Lest we forget

Lacuna this week reminds us of wars past and present and how we, collectively and as individuals, react to them.

Chris Davies writes of his trip to the cemeteries of Belgium. It is a tale of remembrance. Remembrance of both personal and national conflicts . He asks us whether “we have been Midases of memory – not turning it to gold, but transforming it at a touch into cold grey colonnades and statuettes. Like great heaps of memory-leaves stacked high and bedaubed in neat stone. But if history is a pile of leaves, I want to kick my way through it, not bothering to look out for the dog shit and slugs bundled up within.”

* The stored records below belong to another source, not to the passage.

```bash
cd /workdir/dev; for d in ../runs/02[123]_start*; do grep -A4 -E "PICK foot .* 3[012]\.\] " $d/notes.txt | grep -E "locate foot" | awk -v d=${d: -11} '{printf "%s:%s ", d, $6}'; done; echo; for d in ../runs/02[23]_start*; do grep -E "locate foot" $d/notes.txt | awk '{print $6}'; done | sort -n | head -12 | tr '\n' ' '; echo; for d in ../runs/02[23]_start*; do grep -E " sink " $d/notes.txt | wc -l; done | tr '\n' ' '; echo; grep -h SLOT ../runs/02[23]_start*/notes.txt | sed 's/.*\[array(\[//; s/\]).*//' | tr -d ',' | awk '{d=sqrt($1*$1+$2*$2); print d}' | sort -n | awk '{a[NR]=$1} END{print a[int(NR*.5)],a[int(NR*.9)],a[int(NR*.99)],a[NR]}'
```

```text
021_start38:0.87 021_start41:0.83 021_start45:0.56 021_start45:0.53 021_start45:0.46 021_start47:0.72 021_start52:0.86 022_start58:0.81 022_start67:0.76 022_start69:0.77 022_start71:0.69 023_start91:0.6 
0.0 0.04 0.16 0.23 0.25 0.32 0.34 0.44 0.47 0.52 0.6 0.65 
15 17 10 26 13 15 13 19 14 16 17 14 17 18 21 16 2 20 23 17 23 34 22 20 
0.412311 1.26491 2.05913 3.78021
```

Ben Copsey encourages us to remember those who refused to fight in WW1 on moral, religious or political grounds. He argues that this act of remembrance suggests that a collective effort towards peace and away from war is possible.

Kimberley Brownlee urges us to think about the rights of soldiers today to exercise their moral judgement to object to war when their orders are unjust, and how such actions might help us avoid some of the terrible consequences of the worst wars we fight.

Finally, Charlotte Bailey reviews ‘Oh My Sweet Land’. It is a play about the brutality of civil war in modern Syria. Again we are encouraged not to forget, because “these are the stories you don’t hear on the news. Precious little lives, fraught with mundane difficulties, rendered meaningless by horror.” And by engaging with these stories we are reminded that “the journey of an audience … is the same, all over the world, which makes you feel we are more connected and more similar then we would like to admit.”

By engaging, remembering, thinking, feeling, we invoke our common sense of humanity. And reinforcing and acting on our shared humanity is perhaps our best defence against repeating the sufferings of the past.